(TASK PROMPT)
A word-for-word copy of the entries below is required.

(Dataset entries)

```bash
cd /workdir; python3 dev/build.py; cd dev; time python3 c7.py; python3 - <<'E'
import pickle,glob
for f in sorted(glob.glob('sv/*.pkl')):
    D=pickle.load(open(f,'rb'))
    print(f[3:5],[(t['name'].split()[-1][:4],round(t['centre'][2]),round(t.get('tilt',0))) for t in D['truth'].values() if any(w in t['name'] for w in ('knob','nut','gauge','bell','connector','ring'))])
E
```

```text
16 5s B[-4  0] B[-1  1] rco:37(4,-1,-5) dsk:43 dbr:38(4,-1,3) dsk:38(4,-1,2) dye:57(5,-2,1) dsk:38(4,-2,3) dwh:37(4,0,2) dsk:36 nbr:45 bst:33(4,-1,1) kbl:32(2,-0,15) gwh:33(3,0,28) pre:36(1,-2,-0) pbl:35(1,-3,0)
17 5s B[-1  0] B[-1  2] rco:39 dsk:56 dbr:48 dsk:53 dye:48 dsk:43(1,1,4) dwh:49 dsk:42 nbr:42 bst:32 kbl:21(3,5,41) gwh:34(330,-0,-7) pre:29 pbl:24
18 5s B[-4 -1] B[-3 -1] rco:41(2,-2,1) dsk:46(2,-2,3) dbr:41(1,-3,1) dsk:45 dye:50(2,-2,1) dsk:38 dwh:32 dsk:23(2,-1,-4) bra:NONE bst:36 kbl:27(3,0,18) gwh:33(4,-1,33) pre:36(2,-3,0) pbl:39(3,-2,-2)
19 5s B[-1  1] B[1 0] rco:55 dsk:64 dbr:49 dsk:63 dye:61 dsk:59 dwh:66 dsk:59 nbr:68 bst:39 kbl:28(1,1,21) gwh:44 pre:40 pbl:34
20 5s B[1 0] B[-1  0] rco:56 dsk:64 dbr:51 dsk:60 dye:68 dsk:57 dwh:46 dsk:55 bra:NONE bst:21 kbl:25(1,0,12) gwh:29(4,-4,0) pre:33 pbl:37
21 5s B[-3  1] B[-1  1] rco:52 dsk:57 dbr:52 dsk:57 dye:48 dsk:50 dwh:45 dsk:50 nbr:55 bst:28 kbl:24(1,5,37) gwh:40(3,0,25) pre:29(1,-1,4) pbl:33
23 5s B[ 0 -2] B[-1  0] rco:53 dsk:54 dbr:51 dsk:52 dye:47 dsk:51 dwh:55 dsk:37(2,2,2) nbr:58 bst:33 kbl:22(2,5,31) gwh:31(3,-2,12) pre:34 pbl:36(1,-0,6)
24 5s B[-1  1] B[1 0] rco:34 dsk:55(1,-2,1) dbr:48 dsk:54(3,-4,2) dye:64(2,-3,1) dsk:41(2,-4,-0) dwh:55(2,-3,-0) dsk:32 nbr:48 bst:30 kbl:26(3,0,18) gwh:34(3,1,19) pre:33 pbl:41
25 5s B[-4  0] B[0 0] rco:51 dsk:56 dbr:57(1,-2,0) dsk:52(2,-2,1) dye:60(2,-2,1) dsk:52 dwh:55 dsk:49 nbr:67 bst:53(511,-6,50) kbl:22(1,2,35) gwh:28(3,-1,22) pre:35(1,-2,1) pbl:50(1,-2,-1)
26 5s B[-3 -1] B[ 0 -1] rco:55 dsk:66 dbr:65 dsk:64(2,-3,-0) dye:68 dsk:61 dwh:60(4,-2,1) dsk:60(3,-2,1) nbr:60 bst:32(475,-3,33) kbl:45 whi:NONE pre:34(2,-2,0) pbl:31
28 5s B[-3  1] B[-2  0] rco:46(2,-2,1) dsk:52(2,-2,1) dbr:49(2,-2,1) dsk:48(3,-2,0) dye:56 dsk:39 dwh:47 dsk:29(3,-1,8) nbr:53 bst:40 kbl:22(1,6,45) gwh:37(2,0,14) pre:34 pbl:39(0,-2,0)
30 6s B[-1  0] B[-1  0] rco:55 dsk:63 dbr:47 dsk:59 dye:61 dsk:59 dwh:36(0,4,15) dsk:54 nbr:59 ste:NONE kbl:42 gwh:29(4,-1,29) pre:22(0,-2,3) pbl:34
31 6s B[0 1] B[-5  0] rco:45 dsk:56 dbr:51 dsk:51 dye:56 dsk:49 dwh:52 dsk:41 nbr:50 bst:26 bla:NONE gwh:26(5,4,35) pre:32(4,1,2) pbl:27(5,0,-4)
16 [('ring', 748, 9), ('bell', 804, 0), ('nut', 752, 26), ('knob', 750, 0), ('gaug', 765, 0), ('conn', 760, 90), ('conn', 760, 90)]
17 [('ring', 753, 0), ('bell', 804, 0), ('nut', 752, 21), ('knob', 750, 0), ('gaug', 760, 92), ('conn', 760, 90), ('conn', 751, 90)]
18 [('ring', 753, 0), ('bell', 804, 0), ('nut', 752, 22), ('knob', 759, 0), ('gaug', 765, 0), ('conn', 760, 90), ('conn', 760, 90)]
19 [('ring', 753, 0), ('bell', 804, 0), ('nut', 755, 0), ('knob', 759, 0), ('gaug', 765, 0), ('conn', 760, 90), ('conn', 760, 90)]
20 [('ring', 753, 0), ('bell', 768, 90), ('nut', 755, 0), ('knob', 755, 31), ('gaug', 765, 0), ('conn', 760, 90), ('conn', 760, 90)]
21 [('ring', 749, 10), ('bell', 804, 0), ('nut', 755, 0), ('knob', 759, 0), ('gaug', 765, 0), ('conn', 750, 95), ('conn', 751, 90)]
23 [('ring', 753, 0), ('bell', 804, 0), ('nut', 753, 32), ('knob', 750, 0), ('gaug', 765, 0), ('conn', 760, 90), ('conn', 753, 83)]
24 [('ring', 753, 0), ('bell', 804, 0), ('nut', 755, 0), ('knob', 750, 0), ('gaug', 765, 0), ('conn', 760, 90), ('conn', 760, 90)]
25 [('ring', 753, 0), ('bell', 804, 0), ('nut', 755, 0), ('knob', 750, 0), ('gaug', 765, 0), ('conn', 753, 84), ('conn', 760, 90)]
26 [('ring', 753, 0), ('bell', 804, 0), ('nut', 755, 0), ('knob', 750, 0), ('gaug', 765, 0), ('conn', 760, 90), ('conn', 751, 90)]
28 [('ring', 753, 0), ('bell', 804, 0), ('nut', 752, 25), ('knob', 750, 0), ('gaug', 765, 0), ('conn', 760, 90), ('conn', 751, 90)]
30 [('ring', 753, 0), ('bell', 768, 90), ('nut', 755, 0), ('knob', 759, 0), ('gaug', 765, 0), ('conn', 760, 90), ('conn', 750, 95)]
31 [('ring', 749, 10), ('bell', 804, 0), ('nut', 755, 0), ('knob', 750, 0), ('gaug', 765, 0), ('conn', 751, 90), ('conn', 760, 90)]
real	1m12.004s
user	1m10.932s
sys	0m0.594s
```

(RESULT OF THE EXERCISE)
```bash
cd /workdir; python3 dev/build.py; cd dev; time python3 c7.py; python3 - <<'E'
import pickle,glob
for f in sorted(glob.glob('sv/*.pkl')):
    D=pickle.load(open(f,'rb'))
    print(f[3:5],[(t['name'].split()[-1][:4],round(t['centre'][2]),round(t.get('tilt',0))) for t in D['truth'].values() if any(w in t['name'] for w in ('knob','nut','gauge','bell','connector','ring'))])
E
```

```text
16 5s B[-4  0] B[-1  1] rco:37(4,-1,-5) dsk:43 dbr:38(4,-1,3) dsk:38(4,-1,2) dye:57(5,-2,1) dsk:38(4,-2,3) dwh:37(4,0,2) dsk:36 nbr:45 bst:33(4,-1,1) kbl:32(2,-0,15) gwh:33(3,0,28) pre:36(1,-2,-0) pbl:35(1,-3,0)
17 5s B[-1  0] B[-1  2] rco:39 dsk:56 dbr:48 dsk:53 dye:48 dsk:43(1,1,4) dwh:49 dsk:42 nbr:42 bst:32 kbl:21(3,5,41) gwh:34(330,-0,-7) pre:29 pbl:24
18 5s B[-4 -1] B[-3 -1] rco:41(2,-2,1) dsk:46(2,-2,3) dbr:41(1,-3,1) dsk:45 dye:50(2,-2,1) dsk:38 dwh:32 dsk:23(2,-1,-4) bra:NONE bst:36 kbl:27(3,0,18) gwh:33(4,-1,33) pre:36(2,-3,0) pbl:39(3,-2,-2)
19 5s B[-1  1] B[1 0] rco:55 dsk:64 dbr:49 dsk:63 dye:61 dsk:59 dwh:66 dsk:59 nbr:68 bst:39 kbl:28(1,1,21) gwh:44 pre:40 pbl:34
20 5s B[1 0] B[-1  0] rco:56 dsk:64 dbr:51 dsk:60 dye:68 dsk:57 dwh:46 dsk:55 bra:NONE bst:21 kbl:25(1,0,12) gwh:29(4,-4,0) pre:33 pbl:37
21 5s B[-3  1] B[-1  1] rco:52 dsk:57 dbr:52 dsk:57 dye:48 dsk:50 dwh:45 dsk:50 nbr:55 bst:28 kbl:24(1,5,37) gwh:40(3,0,25) pre:29(1,-1,4) pbl:33
23 5s B[ 0 -2] B[-1  0] rco:53 dsk:54 dbr:51 dsk:52 dye:47 dsk:51 dwh:55 dsk:37(2,2,2) nbr:58 bst:33 kbl:22(2,5,31) gwh:31(3,-2,12) pre:34 pbl:36(1,-0,6)
24 5s B[-1  1] B[1 0] rco:34 dsk:55(1,-2,1) dbr:48 dsk:54(3,-4,2) dye:64(2,-3,1) dsk:41(2,-4,-0) dwh:55(2,-3,-0) dsk:32 nbr:48 bst:30 kbl:26(3,0,18) gwh:34(3,1,19) pre:33 pbl:41
25 5s B[-4  0] B[0 0] rco:51 dsk:56 dbr:57(1,-2,0) dsk:52(2,-2,1) dye:60(2,-2,1) dsk:52 dwh:55 dsk:49 nbr:67 bst:53(511,-6,50) kbl:22(1,2,35) gwh:28(3,-1,22) pre:35(1,-2,1) pbl:50(1,-2,-1)
26 5s B[-3 -1] B[ 0 -1] rco:55 dsk:66 dbr:65 dsk:64(2,-3,-0) dye:68 dsk:61 dwh:60(4,-2,1) dsk:60(3,-2,1) nbr:60 bst:32(475,-3,33) kbl:45 whi:NONE pre:34(2,-2,0) pbl:31
28 5s B[-3  1] B[-2  0] rco:46(2,-2,1) dsk:52(2,-2,1) dbr:49(2,-2,1) dsk:48(3,-2,0) dye:56 dsk:39 dwh:47 dsk:29(3,-1,8) nbr:53 bst:40 kbl:22(1,6,45) gwh:37(2,0,14) pre:34 pbl:39(0,-2,0)
30 6s B[-1  0] B[-1  0] rco:55 dsk:63 dbr:47 dsk:59 dye:61 dsk:59 dwh:36(0,4,15) dsk:54 nbr:59 ste:NONE kbl:42 gwh:29(4,-1,29) pre:22(0,-2,3) pbl:34
31 6s B[0 1] B[-5  0] rco:45 dsk:56 dbr:51 dsk:51 dye:56 dsk:49 dwh:52 dsk:41 nbr:50 bst:26 bla:NONE gwh:26(5,4,35) pre:32(4,1,2) pbl:27(5,0,-4)
16 [('ring', 748, 9), ('bell', 804, 0), ('nut', 752, 26), ('knob', 750, 0), ('gaug', 765, 0), ('conn', 760, 90), ('conn', 760, 90)]
17 [('ring', 753, 0), ('bell', 804, 0), ('nut', 752, 21), ('knob', 750, 0), ('gaug', 760, 92), ('conn', 760, 90), ('conn', 751, 90)]
18 [('ring', 753, 0), ('bell', 804, 0), ('nut', 752, 22), ('knob', 759, 0), ('gaug', 765, 0), ('conn', 760, 90), ('conn', 760, 90)]
19 [('ring', 753, 0), ('bell', 804, 0), ('nut', 755, 0), ('knob', 759, 0), ('gaug', 765, 0), ('conn', 760, 90), ('conn', 760, 90)]
20 [('ring', 753, 0), ('bell', 768, 90), ('nut', 755, 0), ('knob', 755, 31), ('gaug', 765, 0), ('conn', 760, 90), ('conn', 760, 90)]
21 [('ring', 749, 10), ('bell', 804, 0), ('nut', 755, 0), ('knob', 759, 0), ('gaug', 765, 0), ('conn', 750, 95), ('conn', 751, 90)]
23 [('ring', 753, 0), ('bell', 804, 0), ('nut', 753, 32), ('knob', 750, 0), ('gaug', 765, 0), ('conn', 760, 90), ('conn', 753, 83)]
24 [('ring', 753, 0), ('bell', 804, 0), ('nut', 755, 0), ('knob', 750, 0), ('gaug', 765, 0), ('conn', 760, 90), ('conn', 760, 90)]
25 [('ring', 753, 0), ('bell', 804, 0), ('nut', 755, 0), ('knob', 750, 0), ('gaug', 765, 0), ('conn', 753, 84), ('conn', 760, 90)]
26 [('ring', 753, 0), ('bell', 804, 0), ('nut', 755, 0), ('knob', 750, 0), ('gaug', 765, 0), ('conn', 760, 90), ('conn', 751, 90)]
28 [('ring', 753, 0), ('bell', 804, 0), ('nut', 752, 25), ('knob', 750, 0), ('gaug', 765, 0), ('conn', 760, 90), ('conn', 751, 90)]
30 [('ring', 753, 0), ('bell', 768, 90), ('nut', 755, 0), ('knob', 759, 0), ('gaug', 765, 0), ('conn', 760, 90), ('conn', 750, 95)]
31 [('ring', 749, 10), ('bell', 804, 0), ('nut', 755, 0), ('knob', 750, 0), ('gaug', 765, 0), ('conn', 751, 90), ('conn', 760, 90)]
real	1m12.004s
user	1m10.932s
sys	0m0.594s
```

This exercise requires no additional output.